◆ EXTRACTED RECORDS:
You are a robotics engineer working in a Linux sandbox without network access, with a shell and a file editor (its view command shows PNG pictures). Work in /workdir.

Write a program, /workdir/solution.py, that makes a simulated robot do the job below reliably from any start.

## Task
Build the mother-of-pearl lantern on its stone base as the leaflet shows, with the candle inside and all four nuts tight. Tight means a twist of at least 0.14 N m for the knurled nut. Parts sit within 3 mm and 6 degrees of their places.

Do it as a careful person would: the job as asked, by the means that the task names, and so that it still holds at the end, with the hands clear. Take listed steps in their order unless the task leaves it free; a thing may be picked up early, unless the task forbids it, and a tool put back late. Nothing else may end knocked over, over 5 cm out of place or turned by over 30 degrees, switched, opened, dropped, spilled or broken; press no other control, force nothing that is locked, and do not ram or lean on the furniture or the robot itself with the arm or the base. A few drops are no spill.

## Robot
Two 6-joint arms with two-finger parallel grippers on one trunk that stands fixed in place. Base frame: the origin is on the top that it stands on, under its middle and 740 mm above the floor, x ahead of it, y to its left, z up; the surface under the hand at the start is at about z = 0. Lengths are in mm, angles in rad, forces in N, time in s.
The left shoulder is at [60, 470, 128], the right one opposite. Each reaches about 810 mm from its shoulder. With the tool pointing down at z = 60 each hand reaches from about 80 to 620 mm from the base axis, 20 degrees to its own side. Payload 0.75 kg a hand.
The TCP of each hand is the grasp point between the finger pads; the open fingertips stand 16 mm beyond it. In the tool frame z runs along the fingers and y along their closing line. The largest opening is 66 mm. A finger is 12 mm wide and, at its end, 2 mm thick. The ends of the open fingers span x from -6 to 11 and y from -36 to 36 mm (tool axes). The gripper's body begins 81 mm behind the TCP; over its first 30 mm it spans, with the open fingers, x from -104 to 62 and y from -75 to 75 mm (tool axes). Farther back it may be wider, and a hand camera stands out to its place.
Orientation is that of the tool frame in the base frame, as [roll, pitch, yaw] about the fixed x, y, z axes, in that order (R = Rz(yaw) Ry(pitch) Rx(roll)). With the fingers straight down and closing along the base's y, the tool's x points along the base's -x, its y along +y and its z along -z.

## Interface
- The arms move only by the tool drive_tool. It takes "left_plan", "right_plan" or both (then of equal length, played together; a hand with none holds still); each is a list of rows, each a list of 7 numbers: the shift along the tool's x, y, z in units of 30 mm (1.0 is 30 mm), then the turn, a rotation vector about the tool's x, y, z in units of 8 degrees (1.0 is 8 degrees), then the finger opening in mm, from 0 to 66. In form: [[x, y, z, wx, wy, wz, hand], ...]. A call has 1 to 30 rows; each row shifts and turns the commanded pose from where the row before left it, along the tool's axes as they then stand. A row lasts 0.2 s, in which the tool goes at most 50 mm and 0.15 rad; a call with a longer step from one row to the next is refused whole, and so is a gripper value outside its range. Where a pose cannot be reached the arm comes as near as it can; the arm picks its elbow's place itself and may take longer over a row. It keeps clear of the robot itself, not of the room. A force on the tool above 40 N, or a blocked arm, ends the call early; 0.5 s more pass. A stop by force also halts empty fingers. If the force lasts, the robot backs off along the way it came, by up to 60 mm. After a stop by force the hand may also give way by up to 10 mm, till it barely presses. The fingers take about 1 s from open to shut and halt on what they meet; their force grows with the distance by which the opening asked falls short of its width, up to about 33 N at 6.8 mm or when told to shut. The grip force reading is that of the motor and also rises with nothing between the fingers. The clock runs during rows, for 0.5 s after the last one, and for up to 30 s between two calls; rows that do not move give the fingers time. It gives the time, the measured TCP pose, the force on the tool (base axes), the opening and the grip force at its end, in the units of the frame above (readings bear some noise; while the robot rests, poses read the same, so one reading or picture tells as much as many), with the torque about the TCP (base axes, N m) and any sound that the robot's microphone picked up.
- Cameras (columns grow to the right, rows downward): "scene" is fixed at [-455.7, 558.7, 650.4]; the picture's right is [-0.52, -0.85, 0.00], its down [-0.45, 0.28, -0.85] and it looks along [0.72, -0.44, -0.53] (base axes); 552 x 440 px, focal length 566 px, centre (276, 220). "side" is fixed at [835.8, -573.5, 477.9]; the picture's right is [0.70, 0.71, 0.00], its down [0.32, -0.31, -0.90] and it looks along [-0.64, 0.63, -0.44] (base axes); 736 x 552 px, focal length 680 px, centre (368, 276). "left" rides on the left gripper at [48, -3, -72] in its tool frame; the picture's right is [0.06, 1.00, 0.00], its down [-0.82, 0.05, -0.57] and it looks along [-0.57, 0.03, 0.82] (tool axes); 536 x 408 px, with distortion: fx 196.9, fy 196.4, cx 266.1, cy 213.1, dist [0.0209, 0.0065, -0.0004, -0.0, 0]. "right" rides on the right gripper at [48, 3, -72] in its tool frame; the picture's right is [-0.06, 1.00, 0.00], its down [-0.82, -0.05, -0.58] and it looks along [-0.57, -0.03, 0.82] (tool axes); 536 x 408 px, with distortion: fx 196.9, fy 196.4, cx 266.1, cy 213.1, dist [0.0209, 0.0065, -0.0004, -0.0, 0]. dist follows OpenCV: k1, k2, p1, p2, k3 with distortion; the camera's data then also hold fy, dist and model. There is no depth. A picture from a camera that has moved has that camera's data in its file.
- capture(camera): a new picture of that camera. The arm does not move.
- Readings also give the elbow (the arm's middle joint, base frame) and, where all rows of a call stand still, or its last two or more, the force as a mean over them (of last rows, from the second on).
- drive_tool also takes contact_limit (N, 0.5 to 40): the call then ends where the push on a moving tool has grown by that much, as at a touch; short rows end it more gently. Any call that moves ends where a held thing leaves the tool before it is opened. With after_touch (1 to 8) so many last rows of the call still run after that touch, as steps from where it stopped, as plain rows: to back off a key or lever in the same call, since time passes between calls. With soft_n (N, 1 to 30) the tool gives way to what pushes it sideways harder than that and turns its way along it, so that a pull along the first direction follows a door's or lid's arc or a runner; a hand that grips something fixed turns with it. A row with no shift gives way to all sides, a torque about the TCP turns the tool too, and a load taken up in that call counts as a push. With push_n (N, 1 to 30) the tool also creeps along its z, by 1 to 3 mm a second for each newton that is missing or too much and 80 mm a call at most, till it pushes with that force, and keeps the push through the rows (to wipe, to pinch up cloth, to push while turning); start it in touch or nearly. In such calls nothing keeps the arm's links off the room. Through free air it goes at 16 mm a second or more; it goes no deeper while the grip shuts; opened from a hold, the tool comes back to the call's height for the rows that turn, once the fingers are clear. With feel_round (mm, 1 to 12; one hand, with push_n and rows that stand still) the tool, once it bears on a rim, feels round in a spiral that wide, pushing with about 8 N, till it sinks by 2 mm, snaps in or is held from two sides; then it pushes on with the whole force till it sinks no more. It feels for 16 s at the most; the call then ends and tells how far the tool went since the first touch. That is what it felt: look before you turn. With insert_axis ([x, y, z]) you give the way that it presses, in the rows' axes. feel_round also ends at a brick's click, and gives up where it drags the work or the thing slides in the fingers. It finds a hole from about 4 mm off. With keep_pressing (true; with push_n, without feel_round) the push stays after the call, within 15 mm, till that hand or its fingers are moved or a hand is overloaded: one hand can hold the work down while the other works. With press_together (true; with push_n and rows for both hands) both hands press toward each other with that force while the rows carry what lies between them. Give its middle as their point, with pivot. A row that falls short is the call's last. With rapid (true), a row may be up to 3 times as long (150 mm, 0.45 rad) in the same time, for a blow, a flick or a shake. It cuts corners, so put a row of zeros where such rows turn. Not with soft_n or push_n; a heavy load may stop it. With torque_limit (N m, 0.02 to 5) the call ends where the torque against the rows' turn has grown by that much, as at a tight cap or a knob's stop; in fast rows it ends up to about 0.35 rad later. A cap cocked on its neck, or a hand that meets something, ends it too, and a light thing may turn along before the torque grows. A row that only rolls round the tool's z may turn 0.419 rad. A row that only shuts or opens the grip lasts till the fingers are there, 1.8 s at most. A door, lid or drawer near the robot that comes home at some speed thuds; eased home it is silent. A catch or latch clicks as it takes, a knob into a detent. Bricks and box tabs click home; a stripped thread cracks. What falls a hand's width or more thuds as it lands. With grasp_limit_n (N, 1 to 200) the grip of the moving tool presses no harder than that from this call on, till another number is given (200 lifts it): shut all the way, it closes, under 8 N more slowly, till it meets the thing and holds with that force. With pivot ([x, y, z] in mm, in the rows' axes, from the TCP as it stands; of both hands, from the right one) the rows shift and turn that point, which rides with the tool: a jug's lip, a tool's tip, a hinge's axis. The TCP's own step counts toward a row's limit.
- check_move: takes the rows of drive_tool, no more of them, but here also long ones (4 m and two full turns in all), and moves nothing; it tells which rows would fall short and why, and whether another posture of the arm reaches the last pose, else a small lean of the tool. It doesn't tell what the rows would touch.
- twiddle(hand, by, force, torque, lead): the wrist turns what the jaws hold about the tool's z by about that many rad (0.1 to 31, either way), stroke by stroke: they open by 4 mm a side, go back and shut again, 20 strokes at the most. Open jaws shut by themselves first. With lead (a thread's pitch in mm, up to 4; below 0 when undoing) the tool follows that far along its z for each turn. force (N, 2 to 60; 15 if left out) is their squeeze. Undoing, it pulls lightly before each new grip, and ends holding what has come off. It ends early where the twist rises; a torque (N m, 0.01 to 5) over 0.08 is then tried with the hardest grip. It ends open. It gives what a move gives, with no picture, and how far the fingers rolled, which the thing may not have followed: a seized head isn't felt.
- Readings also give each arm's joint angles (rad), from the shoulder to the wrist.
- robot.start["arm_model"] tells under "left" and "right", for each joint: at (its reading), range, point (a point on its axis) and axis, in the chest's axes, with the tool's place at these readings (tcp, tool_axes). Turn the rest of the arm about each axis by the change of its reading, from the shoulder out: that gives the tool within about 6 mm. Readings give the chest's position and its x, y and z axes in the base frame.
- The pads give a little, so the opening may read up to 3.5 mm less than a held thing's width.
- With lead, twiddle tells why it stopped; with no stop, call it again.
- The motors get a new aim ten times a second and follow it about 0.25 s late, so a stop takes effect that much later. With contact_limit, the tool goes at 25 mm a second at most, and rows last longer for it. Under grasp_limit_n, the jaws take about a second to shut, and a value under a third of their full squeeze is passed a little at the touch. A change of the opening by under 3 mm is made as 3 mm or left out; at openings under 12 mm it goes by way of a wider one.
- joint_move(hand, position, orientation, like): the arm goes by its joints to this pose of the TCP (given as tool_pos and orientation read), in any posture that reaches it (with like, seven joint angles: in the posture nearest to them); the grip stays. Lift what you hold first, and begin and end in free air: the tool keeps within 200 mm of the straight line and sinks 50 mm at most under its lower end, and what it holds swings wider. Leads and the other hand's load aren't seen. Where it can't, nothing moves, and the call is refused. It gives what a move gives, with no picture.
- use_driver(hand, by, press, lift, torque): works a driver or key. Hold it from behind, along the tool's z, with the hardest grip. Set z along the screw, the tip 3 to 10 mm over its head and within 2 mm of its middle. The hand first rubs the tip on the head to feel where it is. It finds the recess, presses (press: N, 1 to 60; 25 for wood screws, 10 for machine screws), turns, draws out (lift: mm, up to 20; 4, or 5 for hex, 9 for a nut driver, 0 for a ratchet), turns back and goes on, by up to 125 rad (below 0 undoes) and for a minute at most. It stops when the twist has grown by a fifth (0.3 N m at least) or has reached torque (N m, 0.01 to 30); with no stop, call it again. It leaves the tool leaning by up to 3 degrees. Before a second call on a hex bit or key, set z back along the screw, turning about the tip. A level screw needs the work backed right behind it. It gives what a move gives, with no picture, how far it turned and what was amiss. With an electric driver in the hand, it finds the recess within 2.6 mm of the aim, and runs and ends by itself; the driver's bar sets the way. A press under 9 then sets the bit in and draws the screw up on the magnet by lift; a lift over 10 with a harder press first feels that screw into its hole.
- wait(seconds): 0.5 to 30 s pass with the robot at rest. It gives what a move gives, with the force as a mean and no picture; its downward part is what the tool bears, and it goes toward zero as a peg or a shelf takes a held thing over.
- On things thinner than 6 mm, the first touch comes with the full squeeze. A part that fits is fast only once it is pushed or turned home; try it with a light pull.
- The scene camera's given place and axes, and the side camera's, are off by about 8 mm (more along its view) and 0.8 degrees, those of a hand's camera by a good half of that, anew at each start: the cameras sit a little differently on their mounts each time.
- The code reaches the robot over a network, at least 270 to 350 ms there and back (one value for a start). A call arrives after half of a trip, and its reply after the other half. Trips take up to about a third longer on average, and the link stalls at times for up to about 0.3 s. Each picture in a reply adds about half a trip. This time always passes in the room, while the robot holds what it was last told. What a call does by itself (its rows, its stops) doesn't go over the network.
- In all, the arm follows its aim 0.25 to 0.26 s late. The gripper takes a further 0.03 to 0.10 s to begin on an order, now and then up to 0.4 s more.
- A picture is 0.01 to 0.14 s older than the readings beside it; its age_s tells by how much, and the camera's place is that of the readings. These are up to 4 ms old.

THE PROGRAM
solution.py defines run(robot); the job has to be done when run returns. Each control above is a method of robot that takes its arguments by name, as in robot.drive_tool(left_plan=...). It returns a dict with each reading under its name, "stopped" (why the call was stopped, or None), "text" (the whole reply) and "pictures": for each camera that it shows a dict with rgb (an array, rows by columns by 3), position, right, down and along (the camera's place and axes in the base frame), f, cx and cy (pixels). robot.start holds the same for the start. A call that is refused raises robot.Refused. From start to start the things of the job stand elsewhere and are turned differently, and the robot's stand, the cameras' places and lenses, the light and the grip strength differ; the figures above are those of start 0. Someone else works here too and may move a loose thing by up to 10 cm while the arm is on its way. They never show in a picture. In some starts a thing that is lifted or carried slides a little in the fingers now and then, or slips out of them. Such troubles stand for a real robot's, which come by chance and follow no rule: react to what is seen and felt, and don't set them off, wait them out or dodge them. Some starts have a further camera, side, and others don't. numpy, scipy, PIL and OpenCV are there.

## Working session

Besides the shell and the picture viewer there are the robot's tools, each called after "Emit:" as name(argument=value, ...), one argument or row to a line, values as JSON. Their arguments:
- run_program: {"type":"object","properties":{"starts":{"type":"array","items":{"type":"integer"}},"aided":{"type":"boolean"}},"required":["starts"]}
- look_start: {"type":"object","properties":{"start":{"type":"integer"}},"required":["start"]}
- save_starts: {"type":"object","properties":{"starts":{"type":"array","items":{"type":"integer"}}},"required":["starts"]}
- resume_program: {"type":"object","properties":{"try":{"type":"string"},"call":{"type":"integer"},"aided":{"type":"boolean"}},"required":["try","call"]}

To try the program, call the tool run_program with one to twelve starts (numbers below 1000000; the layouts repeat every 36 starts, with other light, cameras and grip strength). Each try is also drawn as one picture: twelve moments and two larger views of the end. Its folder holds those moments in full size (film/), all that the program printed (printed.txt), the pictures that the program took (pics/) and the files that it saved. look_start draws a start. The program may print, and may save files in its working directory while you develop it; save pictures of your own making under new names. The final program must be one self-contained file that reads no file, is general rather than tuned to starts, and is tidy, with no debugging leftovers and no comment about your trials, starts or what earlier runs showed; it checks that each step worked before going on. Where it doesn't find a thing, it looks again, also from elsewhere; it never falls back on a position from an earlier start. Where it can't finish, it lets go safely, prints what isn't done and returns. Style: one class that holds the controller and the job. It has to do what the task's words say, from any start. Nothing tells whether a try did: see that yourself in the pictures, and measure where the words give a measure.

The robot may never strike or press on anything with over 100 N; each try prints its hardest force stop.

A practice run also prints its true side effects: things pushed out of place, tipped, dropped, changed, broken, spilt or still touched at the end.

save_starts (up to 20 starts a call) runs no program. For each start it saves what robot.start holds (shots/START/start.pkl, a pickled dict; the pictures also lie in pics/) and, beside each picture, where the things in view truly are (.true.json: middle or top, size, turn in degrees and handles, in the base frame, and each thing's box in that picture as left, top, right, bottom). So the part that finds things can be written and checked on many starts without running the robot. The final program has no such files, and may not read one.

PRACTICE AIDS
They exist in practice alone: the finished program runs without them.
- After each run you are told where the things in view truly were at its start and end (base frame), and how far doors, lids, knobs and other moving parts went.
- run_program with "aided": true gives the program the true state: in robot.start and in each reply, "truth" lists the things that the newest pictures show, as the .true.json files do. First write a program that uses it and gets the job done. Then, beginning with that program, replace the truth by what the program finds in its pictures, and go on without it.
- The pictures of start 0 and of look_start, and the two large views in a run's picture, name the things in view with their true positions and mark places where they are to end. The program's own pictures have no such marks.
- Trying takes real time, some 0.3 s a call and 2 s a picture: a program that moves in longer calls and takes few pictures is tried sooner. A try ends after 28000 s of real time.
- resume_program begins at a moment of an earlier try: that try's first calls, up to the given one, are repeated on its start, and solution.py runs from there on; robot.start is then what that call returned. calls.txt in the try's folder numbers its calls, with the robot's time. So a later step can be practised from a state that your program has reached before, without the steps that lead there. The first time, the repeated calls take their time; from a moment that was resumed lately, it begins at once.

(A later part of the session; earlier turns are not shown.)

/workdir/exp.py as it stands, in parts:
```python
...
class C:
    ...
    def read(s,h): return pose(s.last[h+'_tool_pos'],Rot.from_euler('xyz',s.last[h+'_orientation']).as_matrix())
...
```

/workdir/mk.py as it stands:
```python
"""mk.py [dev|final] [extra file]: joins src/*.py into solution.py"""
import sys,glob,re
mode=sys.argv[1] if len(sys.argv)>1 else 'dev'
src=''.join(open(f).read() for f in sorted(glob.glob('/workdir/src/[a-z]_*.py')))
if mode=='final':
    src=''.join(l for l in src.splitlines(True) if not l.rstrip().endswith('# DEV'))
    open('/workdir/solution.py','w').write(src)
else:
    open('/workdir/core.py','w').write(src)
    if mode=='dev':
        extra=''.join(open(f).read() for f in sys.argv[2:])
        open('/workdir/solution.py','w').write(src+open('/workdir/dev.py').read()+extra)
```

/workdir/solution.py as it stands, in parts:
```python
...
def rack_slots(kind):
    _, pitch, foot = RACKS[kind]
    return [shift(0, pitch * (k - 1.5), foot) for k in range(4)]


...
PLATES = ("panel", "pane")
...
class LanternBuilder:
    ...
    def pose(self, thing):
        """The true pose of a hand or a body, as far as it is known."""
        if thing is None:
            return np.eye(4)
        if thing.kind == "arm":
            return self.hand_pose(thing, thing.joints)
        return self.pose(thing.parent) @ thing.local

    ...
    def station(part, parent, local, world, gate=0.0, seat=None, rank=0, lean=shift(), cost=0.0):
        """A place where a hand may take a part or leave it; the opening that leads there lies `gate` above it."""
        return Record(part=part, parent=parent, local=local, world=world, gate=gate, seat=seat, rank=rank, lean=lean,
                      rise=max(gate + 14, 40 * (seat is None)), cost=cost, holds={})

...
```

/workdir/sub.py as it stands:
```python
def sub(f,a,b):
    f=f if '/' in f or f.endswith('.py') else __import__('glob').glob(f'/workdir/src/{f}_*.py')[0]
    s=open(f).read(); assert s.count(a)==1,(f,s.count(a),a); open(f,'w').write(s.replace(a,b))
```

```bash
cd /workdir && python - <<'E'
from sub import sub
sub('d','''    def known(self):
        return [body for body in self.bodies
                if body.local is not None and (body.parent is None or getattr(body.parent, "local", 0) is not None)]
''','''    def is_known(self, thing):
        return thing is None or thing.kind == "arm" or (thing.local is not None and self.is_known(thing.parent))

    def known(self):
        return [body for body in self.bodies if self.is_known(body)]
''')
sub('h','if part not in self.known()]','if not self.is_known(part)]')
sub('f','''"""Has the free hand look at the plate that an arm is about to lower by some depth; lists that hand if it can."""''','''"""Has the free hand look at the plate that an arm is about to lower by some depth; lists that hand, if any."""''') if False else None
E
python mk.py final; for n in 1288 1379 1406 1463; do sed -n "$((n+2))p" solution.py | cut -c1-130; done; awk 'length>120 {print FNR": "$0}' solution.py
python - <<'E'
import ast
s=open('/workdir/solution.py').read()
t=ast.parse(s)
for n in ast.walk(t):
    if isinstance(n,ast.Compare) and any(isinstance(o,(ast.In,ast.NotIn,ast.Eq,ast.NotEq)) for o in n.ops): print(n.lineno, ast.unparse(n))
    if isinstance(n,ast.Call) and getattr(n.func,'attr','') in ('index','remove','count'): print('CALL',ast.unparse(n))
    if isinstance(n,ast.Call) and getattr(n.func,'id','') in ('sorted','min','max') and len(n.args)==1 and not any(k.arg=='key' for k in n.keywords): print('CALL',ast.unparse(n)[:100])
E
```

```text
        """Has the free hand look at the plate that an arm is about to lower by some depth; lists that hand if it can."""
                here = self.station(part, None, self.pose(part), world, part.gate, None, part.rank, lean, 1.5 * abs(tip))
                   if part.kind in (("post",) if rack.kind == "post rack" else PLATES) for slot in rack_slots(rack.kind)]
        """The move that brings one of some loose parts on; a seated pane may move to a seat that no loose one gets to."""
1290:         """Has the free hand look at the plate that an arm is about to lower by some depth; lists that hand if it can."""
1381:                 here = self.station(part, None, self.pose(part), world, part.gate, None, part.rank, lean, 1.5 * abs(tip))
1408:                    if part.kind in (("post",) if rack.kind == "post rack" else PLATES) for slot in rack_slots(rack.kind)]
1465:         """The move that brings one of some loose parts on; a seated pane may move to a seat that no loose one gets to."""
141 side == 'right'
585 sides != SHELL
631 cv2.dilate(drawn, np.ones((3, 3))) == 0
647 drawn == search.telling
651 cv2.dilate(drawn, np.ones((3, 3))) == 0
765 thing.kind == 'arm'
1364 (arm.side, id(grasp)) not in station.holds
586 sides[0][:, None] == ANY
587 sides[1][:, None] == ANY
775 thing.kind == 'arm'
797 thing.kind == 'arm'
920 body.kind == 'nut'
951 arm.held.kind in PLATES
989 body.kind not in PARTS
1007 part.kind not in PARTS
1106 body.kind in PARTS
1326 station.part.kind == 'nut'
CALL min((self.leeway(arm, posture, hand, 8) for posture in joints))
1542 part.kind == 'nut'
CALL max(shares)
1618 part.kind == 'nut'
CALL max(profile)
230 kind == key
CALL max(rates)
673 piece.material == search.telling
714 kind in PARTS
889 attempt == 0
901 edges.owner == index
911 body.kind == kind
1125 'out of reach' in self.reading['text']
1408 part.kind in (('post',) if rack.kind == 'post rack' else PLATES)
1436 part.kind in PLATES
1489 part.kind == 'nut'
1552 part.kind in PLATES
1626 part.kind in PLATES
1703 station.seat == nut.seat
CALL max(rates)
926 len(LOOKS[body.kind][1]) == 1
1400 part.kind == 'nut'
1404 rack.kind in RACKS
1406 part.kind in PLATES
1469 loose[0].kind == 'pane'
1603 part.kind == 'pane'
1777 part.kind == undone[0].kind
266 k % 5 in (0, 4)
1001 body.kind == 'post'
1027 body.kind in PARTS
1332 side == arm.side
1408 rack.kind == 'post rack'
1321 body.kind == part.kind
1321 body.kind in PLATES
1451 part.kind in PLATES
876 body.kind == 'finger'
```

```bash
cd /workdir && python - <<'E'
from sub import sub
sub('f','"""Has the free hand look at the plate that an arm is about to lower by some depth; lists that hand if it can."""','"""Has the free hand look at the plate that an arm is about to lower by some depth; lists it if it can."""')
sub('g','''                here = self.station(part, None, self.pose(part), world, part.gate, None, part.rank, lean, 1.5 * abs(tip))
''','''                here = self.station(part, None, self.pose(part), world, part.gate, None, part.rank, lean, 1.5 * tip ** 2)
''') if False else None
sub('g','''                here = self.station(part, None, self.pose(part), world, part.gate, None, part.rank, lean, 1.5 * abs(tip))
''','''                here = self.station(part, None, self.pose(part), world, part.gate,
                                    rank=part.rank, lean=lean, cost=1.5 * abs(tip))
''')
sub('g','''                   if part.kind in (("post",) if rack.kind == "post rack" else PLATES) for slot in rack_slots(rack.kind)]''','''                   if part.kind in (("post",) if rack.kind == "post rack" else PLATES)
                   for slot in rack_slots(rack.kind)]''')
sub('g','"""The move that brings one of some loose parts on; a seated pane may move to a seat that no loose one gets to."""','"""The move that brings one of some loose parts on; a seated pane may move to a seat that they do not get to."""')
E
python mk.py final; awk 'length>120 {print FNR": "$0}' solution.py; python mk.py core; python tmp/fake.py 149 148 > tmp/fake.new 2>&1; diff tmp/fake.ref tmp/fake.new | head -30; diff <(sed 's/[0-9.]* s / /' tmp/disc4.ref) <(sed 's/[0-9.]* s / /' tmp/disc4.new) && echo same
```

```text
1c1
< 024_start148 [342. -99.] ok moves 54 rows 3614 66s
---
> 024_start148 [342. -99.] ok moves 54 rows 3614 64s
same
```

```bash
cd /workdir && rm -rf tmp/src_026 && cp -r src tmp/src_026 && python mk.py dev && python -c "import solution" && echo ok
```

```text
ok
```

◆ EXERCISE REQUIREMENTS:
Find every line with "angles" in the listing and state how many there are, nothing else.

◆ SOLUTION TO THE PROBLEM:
3